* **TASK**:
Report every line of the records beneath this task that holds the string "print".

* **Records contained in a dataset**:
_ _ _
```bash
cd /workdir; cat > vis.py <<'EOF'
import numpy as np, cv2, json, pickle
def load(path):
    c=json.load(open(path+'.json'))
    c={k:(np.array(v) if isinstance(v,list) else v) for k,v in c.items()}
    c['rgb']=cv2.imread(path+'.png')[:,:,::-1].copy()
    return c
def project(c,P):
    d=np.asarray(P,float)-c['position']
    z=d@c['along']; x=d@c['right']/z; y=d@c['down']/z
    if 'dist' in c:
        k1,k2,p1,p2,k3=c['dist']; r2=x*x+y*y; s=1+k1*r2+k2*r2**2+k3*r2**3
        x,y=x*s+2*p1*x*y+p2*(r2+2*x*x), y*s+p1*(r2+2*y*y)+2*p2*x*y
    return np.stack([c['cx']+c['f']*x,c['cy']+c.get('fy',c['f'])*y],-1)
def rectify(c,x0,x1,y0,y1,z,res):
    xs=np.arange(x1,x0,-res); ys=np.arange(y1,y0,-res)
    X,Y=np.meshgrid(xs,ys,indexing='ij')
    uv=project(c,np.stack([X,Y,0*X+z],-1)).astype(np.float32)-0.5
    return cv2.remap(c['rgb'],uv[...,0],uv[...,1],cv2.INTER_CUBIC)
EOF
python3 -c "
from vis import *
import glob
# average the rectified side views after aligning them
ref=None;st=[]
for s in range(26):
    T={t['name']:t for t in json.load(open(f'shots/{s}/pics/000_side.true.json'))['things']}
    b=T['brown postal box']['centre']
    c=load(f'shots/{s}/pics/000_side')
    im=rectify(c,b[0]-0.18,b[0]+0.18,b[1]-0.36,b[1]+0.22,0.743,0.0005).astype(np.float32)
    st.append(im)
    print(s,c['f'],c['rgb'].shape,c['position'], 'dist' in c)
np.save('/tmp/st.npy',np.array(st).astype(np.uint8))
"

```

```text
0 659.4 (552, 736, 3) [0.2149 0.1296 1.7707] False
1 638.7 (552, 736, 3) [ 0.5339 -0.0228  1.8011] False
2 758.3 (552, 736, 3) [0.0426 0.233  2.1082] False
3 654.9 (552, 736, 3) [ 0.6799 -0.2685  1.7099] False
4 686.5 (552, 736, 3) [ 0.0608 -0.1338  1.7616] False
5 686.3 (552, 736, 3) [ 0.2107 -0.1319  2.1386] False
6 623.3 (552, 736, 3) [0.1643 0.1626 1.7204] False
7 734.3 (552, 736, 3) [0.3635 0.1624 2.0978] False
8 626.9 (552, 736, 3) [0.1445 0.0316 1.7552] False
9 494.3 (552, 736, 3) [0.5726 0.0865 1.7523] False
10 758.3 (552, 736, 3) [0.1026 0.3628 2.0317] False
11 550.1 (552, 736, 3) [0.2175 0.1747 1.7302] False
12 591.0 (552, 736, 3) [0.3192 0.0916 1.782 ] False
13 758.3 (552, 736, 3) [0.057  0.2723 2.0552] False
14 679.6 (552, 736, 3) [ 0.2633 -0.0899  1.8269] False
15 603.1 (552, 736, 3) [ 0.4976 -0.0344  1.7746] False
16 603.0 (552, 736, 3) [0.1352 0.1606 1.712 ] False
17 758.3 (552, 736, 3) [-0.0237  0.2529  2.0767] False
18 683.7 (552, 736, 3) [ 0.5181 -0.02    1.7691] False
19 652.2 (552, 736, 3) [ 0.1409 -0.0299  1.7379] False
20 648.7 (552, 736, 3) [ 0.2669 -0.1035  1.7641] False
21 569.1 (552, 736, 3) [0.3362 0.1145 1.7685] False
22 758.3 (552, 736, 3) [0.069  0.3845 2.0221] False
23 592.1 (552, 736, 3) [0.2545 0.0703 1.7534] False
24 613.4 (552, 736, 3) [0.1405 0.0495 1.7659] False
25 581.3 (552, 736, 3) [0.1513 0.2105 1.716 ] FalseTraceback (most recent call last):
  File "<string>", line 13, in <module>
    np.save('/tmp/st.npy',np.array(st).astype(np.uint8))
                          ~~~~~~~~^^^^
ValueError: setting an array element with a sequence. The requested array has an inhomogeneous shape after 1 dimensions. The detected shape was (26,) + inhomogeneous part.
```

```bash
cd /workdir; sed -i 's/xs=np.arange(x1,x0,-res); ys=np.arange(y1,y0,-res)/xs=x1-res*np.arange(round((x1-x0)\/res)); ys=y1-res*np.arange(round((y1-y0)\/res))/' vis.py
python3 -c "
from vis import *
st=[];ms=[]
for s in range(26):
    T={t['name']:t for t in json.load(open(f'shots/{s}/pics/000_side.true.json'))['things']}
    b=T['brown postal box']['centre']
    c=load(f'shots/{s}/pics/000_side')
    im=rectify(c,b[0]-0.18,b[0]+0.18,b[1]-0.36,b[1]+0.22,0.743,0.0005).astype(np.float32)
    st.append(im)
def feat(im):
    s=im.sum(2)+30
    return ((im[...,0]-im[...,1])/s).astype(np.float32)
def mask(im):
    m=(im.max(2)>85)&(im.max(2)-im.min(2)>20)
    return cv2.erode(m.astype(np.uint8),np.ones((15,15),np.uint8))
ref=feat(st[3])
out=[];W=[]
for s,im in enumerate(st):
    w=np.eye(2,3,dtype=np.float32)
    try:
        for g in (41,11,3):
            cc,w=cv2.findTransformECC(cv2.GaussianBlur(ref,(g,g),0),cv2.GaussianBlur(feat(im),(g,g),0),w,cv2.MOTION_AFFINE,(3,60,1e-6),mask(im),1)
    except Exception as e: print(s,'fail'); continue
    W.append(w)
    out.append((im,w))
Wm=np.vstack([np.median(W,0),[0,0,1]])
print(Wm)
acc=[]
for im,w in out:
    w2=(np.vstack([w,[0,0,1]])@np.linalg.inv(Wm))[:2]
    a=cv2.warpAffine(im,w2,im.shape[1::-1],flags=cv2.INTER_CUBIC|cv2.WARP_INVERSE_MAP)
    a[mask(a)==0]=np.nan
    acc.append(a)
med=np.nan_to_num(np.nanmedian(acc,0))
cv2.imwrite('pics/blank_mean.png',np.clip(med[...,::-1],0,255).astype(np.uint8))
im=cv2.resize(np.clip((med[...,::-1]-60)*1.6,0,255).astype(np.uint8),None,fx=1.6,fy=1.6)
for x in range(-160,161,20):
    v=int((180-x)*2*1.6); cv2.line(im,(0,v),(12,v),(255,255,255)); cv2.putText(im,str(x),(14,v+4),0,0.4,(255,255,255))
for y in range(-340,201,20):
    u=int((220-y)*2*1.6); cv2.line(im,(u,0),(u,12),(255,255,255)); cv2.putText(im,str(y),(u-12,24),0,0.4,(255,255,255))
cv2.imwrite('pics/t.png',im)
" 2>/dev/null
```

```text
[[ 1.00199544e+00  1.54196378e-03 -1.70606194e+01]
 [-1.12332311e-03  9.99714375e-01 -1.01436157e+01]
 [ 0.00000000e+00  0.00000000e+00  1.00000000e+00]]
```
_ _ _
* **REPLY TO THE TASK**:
    print(s,c['f'],c['rgb'].shape,c['position'], 'dist' in c)
    except Exception as e: print(s,'fail'); continue
print(Wm)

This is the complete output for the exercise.